Additionally, the application allowed staff to enter test questions into a
test question databank, ensuring the questions (stem, answer, and distractors)
were all in accordance with stated objectives, proper testing protocols, and
school guidance. When it was time to generate a test, the computer would
automatically generate a specified number of questions for each objective by
random selection from the databank, and would print the master copy of the
test and the teacher's answer sheet the morning the test was to be
administered. The application then directly interfaced with a Scantron 5200 to
automatically read in the students' answer sheets and score their tests.
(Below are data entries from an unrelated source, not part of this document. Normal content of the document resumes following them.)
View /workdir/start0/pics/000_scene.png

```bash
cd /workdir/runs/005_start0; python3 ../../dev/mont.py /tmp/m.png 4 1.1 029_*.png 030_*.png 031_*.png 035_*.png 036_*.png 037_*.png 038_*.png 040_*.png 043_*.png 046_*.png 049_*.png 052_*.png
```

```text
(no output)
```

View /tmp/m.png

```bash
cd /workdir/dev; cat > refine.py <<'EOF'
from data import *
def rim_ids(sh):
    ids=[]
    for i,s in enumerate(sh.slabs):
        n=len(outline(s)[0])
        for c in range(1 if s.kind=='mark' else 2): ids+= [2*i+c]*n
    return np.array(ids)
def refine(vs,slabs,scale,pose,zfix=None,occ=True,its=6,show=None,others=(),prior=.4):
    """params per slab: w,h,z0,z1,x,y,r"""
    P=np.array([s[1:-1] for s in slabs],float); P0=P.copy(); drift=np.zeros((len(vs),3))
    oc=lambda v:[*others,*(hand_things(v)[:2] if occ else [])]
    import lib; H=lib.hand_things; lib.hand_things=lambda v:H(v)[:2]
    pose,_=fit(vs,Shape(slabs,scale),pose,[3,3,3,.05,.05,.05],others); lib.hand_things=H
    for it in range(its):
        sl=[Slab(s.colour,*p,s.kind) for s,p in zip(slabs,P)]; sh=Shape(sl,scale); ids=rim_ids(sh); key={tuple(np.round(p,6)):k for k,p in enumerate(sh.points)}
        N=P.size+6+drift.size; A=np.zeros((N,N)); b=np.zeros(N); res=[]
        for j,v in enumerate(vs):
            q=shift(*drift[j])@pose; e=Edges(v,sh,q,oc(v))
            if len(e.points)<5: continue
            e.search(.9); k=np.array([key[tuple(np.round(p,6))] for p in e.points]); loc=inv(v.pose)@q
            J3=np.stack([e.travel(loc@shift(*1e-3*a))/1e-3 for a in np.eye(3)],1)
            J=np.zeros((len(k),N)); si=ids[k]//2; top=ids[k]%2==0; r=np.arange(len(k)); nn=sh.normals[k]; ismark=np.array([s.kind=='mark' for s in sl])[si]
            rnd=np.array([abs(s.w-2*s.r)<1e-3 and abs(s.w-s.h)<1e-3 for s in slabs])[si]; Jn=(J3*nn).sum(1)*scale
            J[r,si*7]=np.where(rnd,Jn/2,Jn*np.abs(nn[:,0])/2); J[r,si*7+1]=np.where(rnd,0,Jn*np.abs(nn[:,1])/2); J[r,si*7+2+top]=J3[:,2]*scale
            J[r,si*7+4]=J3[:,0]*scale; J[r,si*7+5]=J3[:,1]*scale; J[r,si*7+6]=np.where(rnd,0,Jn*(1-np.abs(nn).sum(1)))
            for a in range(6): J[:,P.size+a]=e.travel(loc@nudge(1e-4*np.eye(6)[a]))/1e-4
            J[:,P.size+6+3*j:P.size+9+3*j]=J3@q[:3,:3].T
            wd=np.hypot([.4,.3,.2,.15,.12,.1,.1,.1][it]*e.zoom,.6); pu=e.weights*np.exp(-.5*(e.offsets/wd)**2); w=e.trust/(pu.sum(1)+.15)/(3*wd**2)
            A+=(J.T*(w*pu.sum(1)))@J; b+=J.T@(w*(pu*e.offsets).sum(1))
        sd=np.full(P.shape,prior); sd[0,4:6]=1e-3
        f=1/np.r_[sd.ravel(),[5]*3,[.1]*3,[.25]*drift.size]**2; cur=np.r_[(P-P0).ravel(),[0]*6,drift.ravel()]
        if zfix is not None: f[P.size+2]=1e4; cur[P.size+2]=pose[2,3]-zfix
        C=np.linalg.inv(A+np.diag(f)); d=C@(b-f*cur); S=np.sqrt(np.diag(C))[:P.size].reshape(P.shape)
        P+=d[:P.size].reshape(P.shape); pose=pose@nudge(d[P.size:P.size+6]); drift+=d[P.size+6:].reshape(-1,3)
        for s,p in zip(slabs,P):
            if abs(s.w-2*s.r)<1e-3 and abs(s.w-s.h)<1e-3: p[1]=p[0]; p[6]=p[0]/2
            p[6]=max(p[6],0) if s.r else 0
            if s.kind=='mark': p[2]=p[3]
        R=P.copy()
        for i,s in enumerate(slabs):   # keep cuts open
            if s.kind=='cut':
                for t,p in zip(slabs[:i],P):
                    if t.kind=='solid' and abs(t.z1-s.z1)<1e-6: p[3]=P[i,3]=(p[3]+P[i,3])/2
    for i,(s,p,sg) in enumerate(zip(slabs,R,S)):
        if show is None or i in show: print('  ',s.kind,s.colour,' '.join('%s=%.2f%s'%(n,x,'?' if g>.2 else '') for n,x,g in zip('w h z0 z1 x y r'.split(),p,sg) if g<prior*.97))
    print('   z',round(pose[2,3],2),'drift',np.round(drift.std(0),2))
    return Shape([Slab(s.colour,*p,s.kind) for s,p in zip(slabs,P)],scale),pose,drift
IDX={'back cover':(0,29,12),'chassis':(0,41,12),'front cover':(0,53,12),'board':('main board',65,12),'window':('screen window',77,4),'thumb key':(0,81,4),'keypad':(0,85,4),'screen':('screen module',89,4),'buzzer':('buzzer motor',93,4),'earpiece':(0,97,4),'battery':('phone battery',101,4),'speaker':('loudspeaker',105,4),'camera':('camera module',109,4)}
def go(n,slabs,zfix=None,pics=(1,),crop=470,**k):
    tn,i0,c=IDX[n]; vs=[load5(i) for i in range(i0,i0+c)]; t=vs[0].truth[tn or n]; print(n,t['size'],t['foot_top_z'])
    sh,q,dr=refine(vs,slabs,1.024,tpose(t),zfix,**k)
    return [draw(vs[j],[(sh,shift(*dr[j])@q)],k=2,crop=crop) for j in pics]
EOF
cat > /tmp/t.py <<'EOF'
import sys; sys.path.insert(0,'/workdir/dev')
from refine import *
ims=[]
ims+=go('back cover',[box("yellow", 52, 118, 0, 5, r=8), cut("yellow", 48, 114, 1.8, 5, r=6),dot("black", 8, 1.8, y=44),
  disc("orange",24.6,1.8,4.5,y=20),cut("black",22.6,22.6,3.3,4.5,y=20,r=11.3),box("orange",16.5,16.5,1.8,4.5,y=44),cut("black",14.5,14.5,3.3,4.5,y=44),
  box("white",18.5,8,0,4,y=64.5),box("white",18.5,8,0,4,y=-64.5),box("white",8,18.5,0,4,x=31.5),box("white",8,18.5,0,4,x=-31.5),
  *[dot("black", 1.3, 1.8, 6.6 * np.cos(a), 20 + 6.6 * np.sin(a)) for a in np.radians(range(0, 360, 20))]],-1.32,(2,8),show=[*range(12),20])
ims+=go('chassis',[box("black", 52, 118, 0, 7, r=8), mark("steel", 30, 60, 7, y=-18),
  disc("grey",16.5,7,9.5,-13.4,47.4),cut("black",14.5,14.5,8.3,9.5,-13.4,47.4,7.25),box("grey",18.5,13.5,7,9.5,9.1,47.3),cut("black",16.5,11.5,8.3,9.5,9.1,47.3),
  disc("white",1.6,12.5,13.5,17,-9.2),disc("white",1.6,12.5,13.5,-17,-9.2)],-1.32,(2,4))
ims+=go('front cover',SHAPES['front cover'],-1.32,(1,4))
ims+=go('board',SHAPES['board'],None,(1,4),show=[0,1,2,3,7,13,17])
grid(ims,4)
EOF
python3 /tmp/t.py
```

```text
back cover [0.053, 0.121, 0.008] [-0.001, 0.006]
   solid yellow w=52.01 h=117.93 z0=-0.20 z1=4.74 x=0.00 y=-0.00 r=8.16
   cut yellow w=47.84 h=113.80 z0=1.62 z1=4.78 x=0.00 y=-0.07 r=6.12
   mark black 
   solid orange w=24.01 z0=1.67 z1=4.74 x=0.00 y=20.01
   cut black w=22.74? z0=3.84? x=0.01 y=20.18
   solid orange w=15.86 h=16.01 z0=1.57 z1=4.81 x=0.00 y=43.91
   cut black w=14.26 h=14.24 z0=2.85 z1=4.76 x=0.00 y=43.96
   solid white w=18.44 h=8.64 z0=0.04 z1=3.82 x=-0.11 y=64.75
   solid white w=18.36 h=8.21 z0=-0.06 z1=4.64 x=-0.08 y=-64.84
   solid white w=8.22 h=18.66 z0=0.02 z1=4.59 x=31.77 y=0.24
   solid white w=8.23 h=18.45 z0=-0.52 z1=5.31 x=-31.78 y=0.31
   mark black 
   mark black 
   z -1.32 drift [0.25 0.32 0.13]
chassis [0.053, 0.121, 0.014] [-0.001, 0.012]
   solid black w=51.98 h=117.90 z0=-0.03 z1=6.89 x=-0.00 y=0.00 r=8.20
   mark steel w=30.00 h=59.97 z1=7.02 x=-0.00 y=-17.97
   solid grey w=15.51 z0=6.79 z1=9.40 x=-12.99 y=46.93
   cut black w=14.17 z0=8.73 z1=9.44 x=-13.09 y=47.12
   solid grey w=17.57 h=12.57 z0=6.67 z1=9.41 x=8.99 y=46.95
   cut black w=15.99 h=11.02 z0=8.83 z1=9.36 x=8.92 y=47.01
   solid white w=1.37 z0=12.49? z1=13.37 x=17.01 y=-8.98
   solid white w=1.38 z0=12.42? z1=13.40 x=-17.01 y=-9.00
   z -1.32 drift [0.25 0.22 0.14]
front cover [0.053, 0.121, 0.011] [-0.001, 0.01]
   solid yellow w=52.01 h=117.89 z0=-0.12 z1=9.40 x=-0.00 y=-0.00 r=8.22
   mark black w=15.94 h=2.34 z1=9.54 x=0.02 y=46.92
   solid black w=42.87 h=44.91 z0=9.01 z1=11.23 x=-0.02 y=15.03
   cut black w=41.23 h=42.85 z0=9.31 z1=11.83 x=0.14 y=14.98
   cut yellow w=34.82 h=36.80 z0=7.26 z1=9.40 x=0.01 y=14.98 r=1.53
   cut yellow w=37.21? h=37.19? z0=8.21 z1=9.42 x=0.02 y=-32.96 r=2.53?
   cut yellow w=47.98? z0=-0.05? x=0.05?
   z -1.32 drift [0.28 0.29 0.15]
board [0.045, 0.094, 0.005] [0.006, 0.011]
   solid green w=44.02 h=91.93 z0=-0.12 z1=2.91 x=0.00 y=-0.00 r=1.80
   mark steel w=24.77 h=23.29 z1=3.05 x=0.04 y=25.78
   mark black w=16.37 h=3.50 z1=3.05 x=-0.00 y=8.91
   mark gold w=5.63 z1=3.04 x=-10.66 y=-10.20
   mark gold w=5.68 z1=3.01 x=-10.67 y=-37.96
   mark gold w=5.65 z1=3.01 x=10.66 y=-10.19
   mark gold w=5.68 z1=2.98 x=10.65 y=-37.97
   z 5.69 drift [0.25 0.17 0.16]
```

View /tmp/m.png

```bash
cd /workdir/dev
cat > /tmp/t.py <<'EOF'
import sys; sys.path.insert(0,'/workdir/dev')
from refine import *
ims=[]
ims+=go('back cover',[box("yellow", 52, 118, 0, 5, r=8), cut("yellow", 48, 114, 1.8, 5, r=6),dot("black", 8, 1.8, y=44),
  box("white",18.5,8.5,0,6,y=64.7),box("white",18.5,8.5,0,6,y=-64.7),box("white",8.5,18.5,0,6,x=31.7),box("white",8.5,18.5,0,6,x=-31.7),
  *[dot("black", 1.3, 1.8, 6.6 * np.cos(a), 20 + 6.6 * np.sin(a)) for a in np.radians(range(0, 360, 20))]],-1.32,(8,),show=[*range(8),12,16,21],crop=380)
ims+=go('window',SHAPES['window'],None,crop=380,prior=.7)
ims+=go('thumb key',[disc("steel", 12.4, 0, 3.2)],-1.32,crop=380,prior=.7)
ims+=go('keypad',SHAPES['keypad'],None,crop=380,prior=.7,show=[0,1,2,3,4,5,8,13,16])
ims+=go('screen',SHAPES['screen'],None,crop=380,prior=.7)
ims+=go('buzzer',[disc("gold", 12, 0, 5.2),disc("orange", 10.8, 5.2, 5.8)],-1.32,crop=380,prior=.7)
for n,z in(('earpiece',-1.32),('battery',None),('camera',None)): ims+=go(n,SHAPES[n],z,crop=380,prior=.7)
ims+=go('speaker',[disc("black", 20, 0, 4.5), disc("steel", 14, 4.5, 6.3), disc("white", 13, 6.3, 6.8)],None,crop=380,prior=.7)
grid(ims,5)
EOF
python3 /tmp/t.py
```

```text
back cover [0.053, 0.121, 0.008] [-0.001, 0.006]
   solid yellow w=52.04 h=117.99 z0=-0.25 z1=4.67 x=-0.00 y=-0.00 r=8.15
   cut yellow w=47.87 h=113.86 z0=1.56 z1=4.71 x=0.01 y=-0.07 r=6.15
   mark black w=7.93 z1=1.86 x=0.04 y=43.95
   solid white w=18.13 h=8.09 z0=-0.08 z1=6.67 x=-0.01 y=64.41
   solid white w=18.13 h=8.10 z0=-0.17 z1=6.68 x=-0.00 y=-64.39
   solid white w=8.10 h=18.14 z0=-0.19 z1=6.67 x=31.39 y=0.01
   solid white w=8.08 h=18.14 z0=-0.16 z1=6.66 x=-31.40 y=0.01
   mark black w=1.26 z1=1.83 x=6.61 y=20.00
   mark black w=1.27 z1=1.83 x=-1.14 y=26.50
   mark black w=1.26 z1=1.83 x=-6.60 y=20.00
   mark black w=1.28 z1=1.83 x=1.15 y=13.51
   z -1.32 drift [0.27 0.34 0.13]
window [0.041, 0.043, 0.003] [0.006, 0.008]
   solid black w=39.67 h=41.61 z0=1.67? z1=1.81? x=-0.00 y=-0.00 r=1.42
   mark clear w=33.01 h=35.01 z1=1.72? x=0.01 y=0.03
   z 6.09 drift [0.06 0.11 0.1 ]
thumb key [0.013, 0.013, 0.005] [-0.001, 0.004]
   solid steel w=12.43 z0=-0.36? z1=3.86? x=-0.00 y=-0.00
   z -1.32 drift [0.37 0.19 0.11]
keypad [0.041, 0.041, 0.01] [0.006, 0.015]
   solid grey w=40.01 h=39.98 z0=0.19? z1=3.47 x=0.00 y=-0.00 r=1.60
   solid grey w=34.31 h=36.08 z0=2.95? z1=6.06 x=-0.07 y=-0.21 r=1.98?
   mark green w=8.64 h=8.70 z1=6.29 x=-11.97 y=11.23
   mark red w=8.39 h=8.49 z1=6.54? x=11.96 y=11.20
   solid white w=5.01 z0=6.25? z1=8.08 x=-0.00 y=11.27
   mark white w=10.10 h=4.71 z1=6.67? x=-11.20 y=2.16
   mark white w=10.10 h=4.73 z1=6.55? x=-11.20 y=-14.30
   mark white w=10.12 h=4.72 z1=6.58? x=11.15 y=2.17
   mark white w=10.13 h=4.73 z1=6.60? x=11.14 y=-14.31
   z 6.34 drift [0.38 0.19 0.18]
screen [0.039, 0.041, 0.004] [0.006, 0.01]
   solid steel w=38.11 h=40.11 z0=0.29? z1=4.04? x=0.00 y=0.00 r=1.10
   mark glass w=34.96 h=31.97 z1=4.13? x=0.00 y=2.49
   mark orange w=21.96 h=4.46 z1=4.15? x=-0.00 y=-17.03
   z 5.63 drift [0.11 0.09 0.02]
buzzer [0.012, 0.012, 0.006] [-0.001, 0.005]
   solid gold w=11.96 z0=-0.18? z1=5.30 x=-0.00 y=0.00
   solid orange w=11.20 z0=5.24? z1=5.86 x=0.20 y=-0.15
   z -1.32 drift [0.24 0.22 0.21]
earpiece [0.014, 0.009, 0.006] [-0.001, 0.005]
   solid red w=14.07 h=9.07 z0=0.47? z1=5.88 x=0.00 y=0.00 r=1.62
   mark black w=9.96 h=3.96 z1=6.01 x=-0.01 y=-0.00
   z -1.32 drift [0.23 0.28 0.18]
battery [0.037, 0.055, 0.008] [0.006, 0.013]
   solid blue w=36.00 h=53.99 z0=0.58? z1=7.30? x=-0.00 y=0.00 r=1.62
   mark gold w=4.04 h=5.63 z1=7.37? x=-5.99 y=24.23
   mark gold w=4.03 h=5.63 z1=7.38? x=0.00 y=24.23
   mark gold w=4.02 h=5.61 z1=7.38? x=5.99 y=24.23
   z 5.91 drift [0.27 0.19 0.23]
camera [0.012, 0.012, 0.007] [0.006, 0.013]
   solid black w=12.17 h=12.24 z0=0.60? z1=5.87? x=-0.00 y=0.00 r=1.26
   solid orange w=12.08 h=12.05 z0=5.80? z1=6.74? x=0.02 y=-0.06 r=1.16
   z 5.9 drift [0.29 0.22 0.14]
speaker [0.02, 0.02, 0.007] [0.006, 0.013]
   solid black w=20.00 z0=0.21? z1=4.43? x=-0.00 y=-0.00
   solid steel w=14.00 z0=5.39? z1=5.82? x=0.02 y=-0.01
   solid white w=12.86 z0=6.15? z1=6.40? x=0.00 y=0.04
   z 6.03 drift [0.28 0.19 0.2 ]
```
It
would then print out student score reports, identifying students either by
name or by Social Security Number (user selectable), and printed the proper
score sheets for each home classroom. Additionally, the application performed
advanced testing analysis on each test, keeping cumulative scores for all
tests, so as to identify which questions were most effective and which were
always missed by students. Test effectiveness reports can be printed at any
time.
Results: Prior to this program, it took three people two days to
generate each mix session; the computer would do this automatically in about
two minutes. Before this program, tests had to be constructed manually, graded
manually, it required significant effort to produce a test analysis
for each test, and there were no cumulative analyses at all. The program
allowed tests to be produced in about ten minutes, graded for the entire
class (usually about 100 students) in about five minutes, and performed
test analyses immediately after test grading.